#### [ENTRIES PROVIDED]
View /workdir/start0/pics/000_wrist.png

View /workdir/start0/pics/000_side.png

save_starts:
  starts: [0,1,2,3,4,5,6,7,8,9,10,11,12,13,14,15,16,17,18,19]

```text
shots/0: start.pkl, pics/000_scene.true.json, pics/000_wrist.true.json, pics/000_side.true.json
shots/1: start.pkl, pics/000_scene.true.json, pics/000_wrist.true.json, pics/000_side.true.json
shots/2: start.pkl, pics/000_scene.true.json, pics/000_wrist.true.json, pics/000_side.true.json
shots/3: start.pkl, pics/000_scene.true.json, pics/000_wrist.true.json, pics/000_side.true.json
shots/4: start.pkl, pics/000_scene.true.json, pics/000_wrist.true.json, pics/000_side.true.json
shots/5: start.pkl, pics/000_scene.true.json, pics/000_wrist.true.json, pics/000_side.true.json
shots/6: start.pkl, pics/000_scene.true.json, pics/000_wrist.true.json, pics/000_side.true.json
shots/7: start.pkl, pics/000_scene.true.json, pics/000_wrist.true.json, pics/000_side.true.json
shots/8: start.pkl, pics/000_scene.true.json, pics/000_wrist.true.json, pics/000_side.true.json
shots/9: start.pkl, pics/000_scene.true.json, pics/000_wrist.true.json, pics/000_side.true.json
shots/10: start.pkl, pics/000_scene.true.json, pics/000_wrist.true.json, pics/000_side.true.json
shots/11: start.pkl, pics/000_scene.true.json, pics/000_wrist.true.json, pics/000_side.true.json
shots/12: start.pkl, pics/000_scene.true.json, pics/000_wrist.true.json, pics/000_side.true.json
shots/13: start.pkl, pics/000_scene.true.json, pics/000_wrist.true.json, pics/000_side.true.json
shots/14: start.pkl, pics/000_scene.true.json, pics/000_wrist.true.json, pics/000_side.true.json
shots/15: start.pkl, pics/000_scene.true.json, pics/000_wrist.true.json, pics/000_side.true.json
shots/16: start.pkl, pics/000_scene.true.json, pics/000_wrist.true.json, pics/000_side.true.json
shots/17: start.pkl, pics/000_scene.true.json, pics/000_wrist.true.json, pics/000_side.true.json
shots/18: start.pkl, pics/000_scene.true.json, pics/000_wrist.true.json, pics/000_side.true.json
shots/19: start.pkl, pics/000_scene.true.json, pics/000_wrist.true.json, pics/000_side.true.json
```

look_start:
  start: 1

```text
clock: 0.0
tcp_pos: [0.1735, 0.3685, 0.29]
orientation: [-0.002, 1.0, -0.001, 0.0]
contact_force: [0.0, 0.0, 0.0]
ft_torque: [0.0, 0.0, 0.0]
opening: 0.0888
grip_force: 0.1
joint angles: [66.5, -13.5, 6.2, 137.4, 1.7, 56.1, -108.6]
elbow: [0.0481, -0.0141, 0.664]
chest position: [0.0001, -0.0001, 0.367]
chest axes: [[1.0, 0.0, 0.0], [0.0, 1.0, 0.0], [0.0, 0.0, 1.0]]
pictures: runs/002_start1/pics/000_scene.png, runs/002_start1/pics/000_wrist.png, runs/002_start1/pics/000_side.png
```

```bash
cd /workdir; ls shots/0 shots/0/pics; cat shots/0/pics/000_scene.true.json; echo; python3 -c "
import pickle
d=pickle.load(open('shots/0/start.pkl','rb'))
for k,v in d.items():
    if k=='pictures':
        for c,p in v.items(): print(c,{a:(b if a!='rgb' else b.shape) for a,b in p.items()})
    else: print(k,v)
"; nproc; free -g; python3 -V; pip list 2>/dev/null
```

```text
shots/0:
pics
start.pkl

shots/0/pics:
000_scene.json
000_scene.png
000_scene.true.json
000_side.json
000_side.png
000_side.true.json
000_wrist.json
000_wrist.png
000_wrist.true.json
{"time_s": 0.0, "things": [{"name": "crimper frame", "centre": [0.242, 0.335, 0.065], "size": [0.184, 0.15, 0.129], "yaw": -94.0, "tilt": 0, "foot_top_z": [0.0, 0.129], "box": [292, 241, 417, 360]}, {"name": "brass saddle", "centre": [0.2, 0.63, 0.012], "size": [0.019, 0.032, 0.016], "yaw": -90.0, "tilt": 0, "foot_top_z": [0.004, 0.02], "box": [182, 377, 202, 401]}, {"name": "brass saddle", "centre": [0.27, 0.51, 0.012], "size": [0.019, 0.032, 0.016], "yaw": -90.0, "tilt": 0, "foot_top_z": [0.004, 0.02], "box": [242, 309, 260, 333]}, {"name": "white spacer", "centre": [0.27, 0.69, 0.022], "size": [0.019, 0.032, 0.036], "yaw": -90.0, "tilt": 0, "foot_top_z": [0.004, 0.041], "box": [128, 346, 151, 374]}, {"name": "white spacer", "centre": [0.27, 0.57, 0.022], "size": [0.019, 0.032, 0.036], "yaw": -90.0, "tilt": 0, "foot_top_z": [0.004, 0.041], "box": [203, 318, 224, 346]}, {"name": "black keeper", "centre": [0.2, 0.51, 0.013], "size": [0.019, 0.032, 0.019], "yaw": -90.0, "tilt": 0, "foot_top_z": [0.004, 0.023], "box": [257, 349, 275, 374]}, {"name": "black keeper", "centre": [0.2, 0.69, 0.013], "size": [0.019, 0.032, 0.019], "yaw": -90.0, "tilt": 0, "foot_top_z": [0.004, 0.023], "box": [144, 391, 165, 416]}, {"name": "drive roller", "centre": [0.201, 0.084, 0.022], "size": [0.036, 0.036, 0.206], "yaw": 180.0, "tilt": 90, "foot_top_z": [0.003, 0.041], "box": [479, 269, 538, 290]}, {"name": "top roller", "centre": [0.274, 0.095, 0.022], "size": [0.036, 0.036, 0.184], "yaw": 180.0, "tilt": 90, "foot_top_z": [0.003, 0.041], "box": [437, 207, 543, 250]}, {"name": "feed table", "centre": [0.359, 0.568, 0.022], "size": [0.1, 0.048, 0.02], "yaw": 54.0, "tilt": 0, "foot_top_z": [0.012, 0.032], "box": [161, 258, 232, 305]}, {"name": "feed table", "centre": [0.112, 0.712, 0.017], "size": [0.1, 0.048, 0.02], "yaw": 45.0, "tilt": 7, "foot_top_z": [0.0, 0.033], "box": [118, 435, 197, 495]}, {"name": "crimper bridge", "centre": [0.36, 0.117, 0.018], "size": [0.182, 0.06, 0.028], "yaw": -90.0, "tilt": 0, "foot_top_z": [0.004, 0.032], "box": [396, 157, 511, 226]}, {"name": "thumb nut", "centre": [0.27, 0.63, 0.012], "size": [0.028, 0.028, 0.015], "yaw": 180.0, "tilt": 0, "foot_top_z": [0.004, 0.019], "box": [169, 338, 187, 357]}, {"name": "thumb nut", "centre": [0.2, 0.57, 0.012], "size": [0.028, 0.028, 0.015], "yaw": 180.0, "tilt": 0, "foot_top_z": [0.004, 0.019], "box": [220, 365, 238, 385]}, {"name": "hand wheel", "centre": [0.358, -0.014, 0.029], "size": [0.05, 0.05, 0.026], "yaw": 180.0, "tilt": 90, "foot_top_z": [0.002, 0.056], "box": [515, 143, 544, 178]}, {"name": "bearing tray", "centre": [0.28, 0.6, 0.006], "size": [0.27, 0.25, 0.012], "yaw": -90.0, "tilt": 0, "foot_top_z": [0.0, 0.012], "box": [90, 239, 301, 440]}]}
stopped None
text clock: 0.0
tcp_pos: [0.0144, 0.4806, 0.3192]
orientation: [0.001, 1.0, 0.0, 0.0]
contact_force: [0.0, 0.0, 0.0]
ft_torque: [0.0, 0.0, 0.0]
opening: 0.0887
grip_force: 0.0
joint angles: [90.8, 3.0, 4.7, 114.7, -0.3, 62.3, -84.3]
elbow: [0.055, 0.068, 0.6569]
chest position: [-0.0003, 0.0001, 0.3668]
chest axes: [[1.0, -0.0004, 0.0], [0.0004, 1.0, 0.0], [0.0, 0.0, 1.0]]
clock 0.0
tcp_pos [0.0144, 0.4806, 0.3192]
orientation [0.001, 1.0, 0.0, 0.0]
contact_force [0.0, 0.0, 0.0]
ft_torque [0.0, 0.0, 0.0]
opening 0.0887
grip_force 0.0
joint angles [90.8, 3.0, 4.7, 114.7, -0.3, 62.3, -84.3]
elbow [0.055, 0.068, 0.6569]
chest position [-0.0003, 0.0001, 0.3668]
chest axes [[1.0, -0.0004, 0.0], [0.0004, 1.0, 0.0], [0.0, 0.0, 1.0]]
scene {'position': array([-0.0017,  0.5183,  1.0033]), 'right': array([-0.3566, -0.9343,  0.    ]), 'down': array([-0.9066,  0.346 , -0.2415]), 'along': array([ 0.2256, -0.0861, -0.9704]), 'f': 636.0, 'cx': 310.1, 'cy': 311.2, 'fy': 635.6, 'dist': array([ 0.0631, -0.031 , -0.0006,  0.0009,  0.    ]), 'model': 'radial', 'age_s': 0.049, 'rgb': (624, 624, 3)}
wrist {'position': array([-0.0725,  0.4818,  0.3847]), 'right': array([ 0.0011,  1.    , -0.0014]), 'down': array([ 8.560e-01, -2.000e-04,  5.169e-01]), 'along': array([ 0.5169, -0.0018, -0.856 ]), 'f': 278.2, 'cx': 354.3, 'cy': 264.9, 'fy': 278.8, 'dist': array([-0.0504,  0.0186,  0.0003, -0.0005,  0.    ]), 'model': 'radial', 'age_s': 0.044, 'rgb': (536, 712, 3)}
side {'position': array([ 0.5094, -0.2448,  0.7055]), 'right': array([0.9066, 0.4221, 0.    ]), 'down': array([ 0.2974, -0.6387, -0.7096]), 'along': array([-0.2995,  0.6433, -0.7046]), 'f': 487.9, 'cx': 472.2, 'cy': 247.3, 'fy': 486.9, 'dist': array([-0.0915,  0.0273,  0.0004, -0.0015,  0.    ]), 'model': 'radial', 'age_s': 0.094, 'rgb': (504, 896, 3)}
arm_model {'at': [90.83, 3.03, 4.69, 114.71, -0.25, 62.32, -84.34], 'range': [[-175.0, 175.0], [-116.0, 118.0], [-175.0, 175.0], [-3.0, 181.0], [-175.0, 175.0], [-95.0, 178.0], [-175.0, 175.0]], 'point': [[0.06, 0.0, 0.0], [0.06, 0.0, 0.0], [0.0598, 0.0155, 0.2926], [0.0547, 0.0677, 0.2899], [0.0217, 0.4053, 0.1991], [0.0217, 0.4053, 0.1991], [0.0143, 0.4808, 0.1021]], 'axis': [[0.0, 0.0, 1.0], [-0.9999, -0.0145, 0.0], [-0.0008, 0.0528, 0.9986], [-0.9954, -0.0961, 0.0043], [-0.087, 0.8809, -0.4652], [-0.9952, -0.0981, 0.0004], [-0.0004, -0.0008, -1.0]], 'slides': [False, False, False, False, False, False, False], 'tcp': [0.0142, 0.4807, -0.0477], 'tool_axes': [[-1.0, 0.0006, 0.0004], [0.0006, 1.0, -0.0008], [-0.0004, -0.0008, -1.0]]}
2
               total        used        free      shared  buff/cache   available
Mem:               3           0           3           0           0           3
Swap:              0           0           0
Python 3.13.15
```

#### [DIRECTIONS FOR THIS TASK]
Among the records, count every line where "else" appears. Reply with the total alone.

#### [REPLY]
2